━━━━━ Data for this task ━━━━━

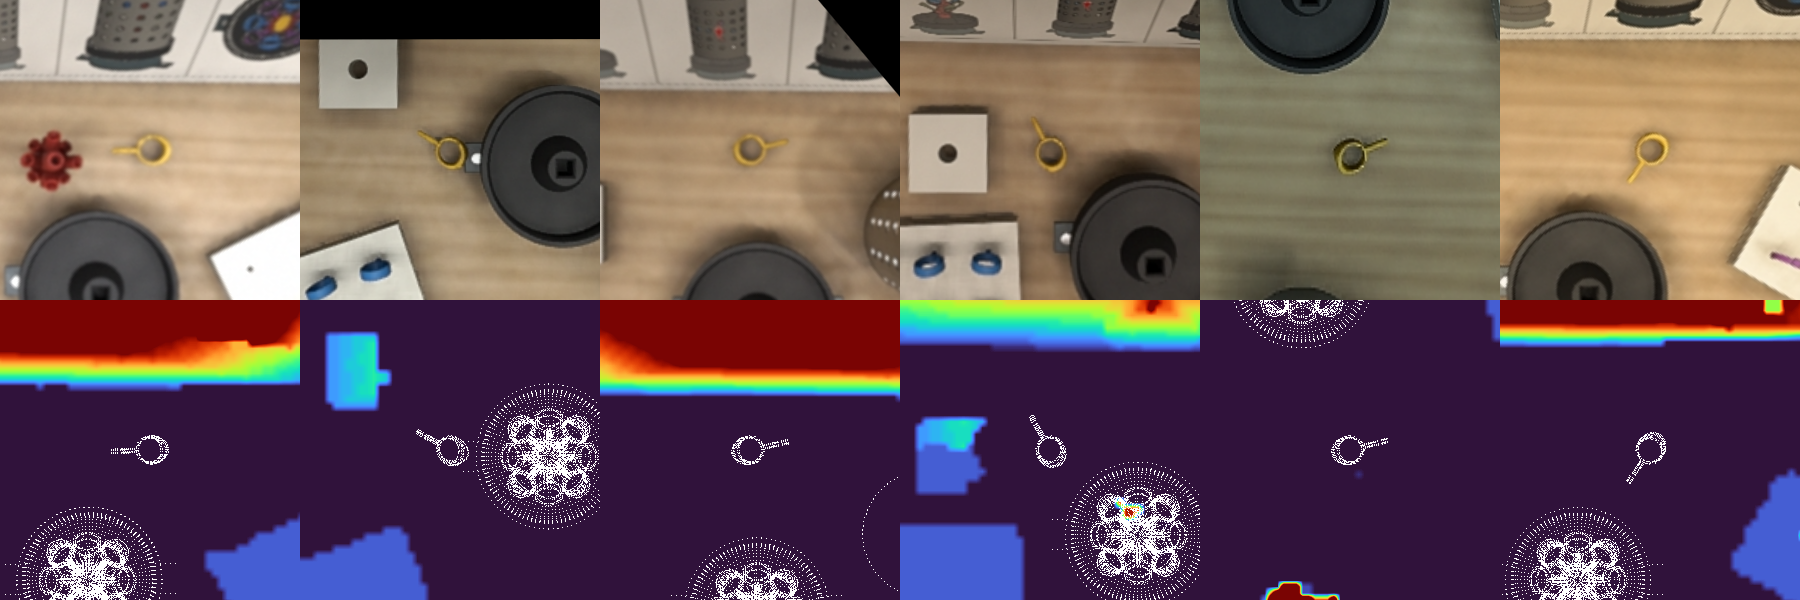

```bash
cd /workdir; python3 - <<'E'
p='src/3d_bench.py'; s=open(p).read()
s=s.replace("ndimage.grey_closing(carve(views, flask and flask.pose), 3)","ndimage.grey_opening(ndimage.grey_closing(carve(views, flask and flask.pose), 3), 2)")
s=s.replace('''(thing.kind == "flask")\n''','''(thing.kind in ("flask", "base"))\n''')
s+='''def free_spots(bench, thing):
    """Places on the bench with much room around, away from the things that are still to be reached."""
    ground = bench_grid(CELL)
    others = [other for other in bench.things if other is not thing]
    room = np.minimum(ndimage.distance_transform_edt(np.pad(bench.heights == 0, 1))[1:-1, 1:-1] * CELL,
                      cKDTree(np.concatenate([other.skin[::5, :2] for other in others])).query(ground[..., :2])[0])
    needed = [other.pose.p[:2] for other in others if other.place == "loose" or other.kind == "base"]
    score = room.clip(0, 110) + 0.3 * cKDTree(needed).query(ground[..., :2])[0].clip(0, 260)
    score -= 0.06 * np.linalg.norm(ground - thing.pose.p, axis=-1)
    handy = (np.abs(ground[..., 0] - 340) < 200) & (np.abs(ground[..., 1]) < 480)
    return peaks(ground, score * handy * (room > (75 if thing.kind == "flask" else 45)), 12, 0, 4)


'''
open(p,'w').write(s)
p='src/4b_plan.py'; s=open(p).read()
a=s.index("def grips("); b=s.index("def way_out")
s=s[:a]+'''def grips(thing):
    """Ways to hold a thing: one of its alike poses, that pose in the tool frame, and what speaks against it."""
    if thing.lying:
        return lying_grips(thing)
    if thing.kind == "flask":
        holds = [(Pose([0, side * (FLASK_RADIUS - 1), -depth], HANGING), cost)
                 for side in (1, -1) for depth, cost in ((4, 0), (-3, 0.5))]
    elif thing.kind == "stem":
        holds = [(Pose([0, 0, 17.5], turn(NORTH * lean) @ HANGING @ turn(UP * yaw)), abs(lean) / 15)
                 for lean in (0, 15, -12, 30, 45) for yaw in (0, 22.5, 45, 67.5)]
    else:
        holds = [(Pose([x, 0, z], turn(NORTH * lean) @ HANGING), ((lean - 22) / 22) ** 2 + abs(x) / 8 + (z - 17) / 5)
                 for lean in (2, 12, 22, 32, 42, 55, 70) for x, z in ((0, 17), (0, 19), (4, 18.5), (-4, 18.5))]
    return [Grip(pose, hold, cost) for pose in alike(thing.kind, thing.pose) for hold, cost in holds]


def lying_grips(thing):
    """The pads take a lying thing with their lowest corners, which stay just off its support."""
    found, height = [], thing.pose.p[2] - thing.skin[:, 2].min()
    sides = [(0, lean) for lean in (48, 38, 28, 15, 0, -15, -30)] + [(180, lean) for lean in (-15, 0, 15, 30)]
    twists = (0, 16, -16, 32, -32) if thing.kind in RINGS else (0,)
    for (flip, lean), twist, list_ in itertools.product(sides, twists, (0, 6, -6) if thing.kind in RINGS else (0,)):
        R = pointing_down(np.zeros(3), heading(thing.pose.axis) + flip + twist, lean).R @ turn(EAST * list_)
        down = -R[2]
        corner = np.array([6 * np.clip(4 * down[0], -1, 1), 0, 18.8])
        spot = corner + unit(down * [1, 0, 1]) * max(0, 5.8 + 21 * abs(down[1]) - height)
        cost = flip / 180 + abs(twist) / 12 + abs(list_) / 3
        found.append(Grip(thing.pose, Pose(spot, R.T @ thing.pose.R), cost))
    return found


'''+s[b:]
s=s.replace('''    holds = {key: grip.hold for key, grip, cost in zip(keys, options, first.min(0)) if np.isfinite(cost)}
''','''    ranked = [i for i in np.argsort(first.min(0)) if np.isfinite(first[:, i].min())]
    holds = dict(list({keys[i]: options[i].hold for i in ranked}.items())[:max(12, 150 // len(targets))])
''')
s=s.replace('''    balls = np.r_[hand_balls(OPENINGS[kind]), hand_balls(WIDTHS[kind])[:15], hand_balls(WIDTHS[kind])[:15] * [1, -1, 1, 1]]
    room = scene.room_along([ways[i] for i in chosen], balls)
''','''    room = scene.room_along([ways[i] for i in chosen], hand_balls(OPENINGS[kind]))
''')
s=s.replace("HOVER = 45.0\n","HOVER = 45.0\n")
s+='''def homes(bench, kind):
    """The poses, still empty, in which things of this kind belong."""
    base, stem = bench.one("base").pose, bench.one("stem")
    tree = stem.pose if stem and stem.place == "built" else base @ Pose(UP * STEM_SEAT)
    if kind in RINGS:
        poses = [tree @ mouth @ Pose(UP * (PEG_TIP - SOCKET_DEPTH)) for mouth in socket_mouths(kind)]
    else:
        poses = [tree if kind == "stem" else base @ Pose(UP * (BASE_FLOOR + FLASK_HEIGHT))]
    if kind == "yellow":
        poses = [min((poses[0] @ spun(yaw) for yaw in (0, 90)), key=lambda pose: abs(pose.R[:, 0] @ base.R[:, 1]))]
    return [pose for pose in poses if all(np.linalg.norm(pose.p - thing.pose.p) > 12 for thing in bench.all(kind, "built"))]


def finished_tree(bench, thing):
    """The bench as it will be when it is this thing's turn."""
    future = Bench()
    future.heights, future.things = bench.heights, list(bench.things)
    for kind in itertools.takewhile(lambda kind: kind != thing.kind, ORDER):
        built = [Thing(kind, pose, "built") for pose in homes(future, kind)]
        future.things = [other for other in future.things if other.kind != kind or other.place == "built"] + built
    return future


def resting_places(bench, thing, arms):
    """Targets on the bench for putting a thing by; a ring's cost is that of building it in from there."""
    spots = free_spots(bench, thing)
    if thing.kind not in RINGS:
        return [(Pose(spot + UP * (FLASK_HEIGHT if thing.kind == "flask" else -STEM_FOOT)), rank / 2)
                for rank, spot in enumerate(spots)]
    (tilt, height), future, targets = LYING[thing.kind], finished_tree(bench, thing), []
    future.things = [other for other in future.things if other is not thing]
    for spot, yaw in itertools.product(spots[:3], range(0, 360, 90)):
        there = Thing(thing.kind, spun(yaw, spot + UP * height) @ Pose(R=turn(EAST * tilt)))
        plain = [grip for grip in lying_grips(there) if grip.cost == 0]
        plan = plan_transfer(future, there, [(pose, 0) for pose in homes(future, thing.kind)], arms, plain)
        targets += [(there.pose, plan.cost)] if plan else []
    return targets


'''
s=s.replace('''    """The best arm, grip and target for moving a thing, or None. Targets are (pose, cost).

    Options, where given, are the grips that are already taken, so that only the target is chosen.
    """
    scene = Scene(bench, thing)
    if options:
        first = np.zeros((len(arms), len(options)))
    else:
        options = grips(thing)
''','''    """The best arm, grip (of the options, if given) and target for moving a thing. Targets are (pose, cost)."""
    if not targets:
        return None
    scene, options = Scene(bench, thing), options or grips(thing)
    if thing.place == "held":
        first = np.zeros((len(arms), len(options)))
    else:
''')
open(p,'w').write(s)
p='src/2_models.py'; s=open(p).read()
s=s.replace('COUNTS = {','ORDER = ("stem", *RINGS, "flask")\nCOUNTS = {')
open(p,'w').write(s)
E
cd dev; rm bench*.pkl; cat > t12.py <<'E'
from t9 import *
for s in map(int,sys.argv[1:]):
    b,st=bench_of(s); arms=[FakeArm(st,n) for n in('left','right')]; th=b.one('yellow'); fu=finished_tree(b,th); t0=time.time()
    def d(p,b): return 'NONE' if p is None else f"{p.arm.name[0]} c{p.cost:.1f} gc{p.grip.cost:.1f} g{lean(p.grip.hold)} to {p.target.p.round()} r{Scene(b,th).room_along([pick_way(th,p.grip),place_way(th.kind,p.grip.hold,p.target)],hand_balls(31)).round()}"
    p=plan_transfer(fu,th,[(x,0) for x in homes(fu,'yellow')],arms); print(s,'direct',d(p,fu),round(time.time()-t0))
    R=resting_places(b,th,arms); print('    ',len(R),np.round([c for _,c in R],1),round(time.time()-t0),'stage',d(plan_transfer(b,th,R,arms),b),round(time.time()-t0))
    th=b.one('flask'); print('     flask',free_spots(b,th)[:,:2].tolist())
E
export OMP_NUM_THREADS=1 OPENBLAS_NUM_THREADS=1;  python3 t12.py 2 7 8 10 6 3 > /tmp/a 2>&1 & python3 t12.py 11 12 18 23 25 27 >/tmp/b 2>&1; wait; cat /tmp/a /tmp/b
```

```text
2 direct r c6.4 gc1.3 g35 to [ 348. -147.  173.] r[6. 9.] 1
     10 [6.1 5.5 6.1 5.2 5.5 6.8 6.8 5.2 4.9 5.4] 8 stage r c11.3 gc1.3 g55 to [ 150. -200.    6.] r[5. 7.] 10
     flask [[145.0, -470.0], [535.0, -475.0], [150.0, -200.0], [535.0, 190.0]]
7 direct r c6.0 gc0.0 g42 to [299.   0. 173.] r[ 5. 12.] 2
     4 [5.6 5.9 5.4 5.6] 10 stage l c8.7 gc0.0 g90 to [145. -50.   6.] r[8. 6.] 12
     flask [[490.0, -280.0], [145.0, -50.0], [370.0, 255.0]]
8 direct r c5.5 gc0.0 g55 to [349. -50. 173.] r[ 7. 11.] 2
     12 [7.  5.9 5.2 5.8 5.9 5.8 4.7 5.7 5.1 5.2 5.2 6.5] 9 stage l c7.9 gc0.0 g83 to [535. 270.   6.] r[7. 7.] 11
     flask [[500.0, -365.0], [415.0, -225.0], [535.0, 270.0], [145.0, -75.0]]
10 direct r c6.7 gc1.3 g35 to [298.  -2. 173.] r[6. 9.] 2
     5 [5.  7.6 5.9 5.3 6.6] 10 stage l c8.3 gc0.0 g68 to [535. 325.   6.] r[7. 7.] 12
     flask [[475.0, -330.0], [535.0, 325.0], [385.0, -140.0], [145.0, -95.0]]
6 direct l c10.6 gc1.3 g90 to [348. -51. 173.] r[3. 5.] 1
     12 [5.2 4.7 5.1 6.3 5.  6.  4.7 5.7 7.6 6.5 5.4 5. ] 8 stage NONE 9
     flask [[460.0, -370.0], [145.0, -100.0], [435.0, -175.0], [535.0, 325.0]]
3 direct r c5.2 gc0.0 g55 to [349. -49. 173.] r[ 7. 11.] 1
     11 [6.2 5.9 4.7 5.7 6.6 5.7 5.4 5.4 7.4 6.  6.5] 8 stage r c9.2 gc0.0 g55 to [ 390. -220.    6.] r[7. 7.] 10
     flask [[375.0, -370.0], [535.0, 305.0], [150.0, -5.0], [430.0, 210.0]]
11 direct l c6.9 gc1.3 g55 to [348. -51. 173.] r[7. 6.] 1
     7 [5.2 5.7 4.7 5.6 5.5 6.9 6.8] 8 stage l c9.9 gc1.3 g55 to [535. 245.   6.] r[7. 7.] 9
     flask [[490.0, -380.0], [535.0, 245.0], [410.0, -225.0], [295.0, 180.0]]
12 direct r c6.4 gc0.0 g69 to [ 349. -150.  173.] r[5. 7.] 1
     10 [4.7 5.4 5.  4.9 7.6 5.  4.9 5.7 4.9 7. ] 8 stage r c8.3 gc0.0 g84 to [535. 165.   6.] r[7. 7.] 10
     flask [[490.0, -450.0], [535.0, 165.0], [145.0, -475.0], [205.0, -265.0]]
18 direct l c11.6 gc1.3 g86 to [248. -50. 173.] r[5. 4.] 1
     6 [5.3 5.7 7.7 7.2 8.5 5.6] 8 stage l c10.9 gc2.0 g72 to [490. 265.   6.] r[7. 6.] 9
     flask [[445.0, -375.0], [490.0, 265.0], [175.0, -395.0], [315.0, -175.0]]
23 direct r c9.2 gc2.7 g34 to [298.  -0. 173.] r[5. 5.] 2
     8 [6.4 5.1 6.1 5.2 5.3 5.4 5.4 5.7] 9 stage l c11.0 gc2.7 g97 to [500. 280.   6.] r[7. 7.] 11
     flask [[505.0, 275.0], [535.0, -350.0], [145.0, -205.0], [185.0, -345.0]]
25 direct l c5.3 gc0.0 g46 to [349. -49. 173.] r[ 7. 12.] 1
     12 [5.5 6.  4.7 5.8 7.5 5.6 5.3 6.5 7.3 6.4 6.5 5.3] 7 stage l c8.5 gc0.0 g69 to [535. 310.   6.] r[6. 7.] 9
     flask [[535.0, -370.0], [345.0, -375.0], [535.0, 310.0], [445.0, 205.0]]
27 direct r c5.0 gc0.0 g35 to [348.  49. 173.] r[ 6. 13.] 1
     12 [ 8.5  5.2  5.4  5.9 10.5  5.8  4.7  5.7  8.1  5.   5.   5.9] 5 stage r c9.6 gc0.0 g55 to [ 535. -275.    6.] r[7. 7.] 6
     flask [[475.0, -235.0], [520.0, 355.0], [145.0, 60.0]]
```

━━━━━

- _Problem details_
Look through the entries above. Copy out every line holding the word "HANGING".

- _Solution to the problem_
        holds = [(Pose([0, side * (FLASK_RADIUS - 1), -depth], HANGING), cost)
        holds = [(Pose([0, 0, 17.5], turn(NORTH * lean) @ HANGING @ turn(UP * yaw)), abs(lean) / 15)
        holds = [(Pose([x, 0, z], turn(NORTH * lean) @ HANGING), ((lean - 22) / 22) ** 2 + abs(x) / 8 + (z - 17) / 5)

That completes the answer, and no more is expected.